E-cigarettes can cause injury to eyes and skin, US CDC reports

The United States Centres for Disease Control and Prevention has identified a new health problem related to electronic cigarettes - the risk that the devices themselves or the liquid nicotine that goes into them will cause injury to eyes, skin or other body parts.

NYT

The United States Centres for Disease Control and Prevention has identified a new health problem related to electronic cigarettes - the risk that the devices themselves or the liquid nicotine that goes into them will cause injury to eyes, skin or other body parts.

Calls to poison control centres to report problems related to e-cigarette exposure rose from one per month in September 2010 (when officials started to keep track of such calls) to 215 per month in February this year, according to a report published on Thursday in the CDC's Morbidity and Mortality Weekly Report. During that time, poison control centres fielded a total of 2,405 calls about e-cigarette injuries.

To put those numbers into some perspective, the report also notes that during the same period, Americans made 16,248 calls to poison control centres regarding exposure to regular cigarettes. The monthly number of cigarette-related calls varied between 301 and 512.

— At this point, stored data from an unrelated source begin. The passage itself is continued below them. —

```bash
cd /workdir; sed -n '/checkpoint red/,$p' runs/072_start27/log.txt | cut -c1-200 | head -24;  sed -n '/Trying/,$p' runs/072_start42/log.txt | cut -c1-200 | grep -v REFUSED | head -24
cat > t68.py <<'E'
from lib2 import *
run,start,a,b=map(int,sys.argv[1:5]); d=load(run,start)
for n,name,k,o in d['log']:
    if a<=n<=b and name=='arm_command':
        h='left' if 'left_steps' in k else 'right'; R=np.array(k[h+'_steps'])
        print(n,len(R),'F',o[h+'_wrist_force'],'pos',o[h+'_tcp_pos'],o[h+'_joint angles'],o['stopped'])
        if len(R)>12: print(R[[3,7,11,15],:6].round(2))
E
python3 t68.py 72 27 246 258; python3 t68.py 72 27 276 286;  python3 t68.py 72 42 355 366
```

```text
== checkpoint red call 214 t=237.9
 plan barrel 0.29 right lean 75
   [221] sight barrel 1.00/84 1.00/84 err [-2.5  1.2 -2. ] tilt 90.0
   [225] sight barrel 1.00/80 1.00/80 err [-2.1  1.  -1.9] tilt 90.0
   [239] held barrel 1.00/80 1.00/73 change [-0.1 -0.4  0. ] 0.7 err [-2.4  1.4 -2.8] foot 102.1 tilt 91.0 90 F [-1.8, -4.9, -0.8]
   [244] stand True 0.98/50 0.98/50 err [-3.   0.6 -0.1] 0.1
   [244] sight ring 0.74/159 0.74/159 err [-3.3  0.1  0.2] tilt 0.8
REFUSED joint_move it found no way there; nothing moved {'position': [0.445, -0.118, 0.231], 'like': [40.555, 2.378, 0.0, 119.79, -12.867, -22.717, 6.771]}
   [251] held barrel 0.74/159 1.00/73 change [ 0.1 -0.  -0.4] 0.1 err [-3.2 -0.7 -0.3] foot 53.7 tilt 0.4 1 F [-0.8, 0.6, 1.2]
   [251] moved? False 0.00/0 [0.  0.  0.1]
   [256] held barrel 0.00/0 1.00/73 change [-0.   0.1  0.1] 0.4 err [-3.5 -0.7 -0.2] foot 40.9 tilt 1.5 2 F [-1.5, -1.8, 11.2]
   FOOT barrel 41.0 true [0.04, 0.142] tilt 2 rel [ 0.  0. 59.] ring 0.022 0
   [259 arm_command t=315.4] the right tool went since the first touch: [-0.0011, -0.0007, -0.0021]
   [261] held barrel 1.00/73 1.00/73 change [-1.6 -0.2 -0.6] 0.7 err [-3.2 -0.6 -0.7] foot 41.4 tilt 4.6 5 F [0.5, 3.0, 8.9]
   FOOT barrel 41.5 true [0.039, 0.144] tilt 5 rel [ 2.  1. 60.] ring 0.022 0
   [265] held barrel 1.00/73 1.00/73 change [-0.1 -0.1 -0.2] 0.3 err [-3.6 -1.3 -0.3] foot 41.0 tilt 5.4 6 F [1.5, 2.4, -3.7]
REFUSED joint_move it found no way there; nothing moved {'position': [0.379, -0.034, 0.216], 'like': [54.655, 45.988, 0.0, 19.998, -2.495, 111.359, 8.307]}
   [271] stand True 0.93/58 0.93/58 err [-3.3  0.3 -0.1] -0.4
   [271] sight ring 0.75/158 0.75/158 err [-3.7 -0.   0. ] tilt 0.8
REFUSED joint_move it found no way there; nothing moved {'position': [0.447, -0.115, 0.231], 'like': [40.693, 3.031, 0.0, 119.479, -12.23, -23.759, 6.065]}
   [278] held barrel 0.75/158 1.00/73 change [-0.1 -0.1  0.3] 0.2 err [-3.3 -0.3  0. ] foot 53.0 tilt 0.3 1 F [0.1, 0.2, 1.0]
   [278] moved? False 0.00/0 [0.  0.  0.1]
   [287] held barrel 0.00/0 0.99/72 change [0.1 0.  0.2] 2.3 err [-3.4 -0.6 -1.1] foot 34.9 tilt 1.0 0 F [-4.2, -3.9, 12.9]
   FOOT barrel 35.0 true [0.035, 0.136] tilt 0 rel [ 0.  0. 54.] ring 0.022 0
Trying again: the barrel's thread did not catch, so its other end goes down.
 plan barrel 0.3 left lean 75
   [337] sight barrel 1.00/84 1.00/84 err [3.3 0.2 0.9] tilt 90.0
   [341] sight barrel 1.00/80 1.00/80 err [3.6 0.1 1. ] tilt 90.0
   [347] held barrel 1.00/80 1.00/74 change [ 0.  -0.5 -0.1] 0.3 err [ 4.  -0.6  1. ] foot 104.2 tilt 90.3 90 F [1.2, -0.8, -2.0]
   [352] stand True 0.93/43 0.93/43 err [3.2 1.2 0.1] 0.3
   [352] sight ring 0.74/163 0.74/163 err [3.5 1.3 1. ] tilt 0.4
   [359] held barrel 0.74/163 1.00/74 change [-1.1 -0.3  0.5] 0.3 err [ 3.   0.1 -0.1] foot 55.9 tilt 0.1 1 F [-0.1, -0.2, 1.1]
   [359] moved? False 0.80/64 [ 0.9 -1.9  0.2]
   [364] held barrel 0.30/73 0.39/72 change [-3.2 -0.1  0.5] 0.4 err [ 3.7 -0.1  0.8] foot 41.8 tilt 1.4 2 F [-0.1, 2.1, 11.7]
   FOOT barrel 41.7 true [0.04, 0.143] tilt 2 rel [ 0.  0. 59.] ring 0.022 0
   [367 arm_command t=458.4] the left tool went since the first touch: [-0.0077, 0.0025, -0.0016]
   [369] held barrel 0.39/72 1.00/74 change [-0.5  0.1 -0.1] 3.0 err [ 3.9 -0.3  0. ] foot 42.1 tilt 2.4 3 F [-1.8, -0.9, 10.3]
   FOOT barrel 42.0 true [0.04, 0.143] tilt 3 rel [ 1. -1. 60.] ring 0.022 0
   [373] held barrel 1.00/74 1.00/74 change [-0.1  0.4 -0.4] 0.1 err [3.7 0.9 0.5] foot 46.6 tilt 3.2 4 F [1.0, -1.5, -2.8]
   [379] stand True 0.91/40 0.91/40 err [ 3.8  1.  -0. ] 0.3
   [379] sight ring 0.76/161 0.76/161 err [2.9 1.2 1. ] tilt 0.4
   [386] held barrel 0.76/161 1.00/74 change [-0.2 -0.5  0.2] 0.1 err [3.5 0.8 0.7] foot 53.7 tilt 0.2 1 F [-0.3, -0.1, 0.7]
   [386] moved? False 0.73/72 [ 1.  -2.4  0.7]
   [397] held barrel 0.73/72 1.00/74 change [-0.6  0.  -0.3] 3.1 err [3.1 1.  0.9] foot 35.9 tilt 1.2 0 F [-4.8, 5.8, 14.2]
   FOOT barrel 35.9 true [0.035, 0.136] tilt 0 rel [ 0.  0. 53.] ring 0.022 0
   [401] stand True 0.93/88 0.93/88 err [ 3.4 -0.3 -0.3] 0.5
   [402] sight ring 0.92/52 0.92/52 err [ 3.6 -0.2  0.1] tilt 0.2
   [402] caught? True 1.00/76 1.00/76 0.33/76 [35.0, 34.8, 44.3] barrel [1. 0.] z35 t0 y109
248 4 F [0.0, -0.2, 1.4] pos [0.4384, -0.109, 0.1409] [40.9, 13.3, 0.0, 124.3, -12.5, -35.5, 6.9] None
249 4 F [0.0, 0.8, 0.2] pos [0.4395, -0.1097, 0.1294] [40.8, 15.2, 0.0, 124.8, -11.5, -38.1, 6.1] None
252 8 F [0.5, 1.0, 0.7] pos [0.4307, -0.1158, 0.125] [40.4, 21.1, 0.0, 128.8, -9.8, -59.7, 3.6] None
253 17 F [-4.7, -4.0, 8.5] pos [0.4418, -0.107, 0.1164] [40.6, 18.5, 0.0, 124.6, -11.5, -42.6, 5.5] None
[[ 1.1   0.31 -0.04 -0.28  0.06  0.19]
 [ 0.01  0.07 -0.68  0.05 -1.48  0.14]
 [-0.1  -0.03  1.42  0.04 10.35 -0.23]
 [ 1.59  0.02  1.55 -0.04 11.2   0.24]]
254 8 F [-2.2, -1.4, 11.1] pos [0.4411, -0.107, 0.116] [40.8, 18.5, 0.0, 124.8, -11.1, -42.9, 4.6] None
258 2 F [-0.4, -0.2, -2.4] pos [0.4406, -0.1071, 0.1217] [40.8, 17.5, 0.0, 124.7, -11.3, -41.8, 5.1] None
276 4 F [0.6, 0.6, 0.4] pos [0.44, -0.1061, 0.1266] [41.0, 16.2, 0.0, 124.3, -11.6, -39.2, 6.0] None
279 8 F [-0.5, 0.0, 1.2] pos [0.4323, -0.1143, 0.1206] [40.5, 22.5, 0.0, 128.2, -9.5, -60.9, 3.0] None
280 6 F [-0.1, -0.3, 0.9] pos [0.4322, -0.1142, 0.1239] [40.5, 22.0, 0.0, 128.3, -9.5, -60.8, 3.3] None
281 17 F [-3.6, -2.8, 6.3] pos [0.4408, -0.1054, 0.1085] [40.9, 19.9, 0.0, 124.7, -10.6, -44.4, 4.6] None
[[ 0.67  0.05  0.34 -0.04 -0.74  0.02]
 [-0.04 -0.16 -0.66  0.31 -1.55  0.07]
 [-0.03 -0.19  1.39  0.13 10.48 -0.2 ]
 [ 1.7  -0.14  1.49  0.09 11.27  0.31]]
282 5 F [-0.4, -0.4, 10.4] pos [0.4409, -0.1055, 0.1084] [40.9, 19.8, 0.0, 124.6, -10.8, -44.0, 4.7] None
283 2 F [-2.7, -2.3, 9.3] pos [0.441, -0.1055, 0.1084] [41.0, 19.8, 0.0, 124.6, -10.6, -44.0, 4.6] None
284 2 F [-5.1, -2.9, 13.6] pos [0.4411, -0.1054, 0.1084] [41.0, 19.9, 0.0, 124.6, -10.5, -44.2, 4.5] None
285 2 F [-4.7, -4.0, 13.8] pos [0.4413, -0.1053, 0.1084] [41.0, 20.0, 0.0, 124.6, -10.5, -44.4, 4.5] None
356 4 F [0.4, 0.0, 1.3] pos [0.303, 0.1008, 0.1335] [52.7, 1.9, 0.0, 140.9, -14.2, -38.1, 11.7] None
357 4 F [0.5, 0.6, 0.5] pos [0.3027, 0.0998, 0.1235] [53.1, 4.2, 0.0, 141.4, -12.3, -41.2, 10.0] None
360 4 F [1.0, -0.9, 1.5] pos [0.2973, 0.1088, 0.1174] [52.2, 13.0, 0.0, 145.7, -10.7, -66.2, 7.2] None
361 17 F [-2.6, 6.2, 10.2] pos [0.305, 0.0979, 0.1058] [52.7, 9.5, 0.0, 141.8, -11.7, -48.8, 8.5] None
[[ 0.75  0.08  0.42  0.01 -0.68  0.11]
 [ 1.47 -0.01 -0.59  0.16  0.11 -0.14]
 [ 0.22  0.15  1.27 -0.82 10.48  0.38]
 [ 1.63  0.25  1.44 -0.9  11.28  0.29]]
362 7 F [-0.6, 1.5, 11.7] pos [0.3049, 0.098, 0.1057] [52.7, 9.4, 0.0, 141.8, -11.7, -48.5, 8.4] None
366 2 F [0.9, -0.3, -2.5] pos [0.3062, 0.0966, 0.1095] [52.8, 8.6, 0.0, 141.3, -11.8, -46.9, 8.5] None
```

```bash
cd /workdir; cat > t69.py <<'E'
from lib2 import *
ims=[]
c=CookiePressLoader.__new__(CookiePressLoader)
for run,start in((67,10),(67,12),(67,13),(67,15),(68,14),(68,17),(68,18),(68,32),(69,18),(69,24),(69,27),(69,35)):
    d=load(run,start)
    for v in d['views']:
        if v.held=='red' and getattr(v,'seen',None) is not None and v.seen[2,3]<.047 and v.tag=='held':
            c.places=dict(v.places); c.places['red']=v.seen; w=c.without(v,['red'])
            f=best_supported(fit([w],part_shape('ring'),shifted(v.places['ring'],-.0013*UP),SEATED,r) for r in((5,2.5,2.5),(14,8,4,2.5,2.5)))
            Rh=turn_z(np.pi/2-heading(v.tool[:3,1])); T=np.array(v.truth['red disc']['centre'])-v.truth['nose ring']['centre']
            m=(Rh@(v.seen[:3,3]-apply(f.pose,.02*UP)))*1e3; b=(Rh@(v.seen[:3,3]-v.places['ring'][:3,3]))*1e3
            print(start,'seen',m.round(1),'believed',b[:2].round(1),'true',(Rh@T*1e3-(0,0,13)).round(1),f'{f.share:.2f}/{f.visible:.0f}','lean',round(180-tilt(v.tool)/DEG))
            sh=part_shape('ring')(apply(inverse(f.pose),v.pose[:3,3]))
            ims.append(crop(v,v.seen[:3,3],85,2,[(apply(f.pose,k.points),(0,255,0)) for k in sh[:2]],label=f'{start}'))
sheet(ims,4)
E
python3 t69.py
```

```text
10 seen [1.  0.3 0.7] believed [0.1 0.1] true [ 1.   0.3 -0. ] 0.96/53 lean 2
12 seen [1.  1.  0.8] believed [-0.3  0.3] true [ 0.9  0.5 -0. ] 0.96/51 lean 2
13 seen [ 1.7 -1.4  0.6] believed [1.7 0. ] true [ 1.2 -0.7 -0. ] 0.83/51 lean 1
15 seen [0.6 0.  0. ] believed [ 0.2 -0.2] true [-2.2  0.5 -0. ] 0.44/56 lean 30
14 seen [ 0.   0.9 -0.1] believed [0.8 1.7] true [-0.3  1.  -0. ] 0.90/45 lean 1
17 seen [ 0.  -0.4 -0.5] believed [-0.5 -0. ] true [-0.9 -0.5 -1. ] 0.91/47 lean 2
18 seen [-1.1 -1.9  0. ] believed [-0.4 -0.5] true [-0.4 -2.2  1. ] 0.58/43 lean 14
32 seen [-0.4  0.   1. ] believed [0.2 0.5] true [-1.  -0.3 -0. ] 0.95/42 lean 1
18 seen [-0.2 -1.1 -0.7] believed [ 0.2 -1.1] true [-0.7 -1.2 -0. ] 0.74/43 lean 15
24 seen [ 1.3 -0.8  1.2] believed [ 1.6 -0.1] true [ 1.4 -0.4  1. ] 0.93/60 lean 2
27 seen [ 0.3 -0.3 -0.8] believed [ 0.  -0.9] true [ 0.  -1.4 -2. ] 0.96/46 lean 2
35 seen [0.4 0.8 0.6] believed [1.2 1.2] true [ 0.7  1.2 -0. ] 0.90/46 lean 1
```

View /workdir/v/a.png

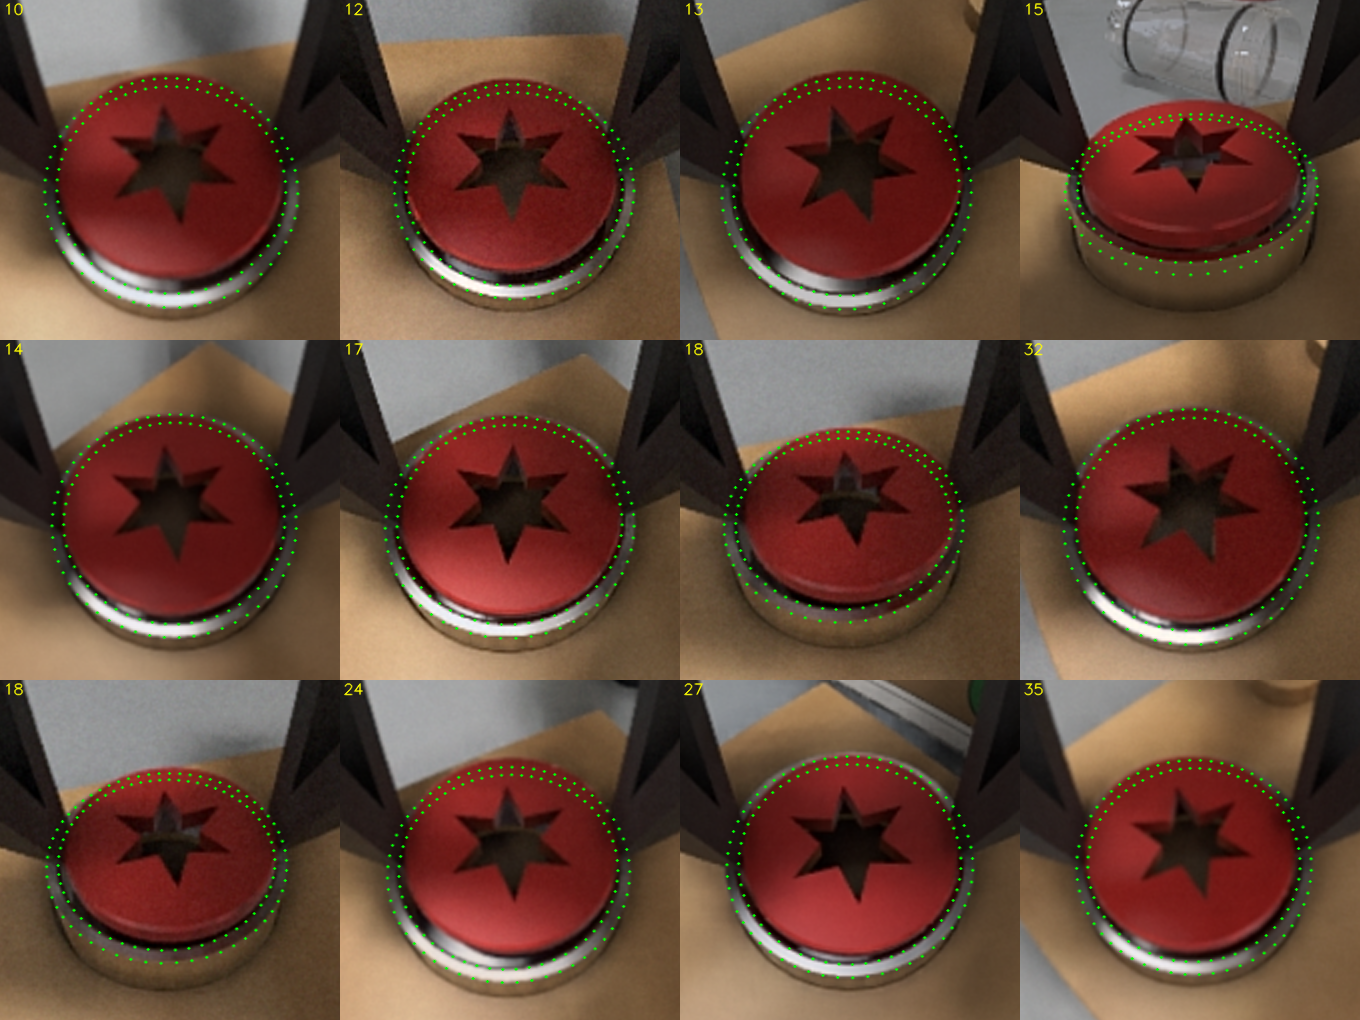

E-cigarettes are battery-operated devices that deliver users a hit of nicotine in vapour form without the carbon monoxide or tars that come from burning tobacco leaves. The CDC estimates that 10 per cent of American high school students and nearly 3 per cent of middle school students used e-cigarettes in 2012.

The authors of the Morbidity and Mortality Weekly Report - from the CDC and the US Food and Drug Administration - found records of 9,839 calls involving either regular or e-cigarettes that included information on the side effects suffered by victims. Among these cases, 58 per cent of calls involving e-cigarettes reported some kind of "adverse health effect". In 68.9 per cent of these cases, people became injured by ingesting something, 16.8 per cent by inhaling something, 8.5 per cent by getting something in their eye and 5.9 per cent by getting something on their skin.

When people were injured by e-cigarettes, the most common side effects reported to poison control centres were nausea, vomiting and eye irritation. One person committed suicide by injecting the nicotine solution into their veins.